Вскоре зазвонили к обеду. С пустой головой, с чувством полного отрезвления и омерзения я запихал винные ягоды на свою книжную полку, спрятал их за книгами и пошел обедать. Перед дверью столовой я заметил, что у меня липкие руки. Я вымыл их в кухне. В столовой все уже сидели в ожидании. Я быстро поздоровался, отец произнес молитву, и я склонился над супом. Есть не хотелось, каждый глоток давался мне с трудом. А рядом со мной сидели сестры, а напротив – родители, все в самом светлом расположении духа, без задних мыслей, лишь я, преступник, томился среди них, одинокий и жалкий, боясь каждого приветливого взгляда и еще чувствуя во рту вкус винных ягод. Затворил ли я там, наверху, дверь спальни? А ящик?

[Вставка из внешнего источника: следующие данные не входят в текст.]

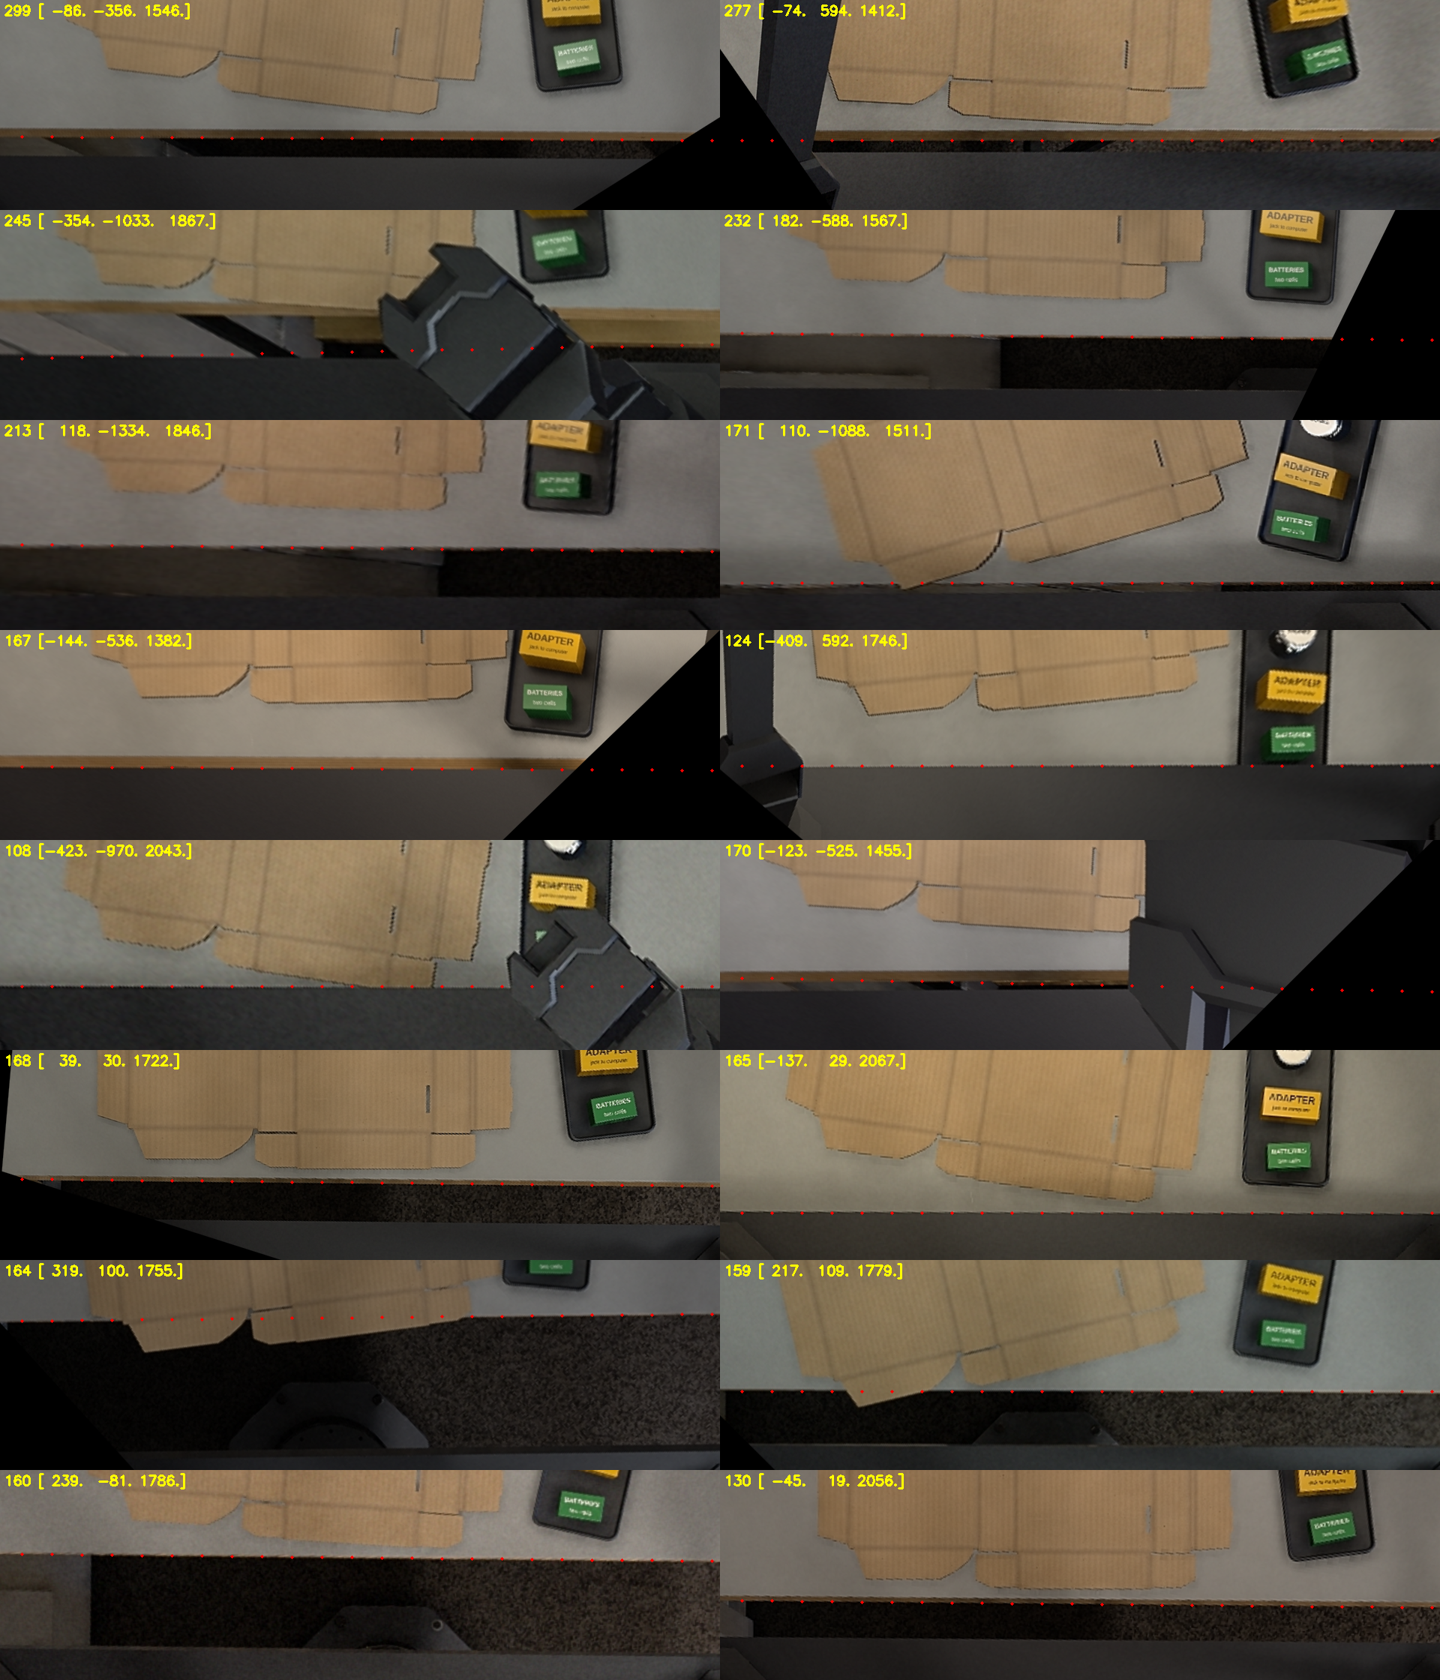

Вот и стряслась беда. Я дал бы отрубить себе руку ради того, чтобы мои винные ягоды оказались снова в комоде. Я решил выбросить их или взять в школу и раздарить. Только бы избавиться от них, только бы никогда больше их не видеть!

– Ты плохо сегодня выглядишь, – сказал отец через стол. Я смотрел в тарелку и чувствовал его взгляд на своем лице. Сейчас он заметит. Ведь он всегда все замечал. Зачем он еще мучит меня сначала? Лучше бы сразу увел меня и, пожалуй, даже убил.

– Тебе нездоровится? – услышал я снова его голос. Я соврал, сказав, что у меня болит голова. – Полежи немного после обеда, – сказал он. – Сколько еще уроков у вас сегодня?

– Только гимнастика.

– Ну, гимнастика тебе не повредит. Но заставь себя хоть немножко поесть! Скоро пройдет.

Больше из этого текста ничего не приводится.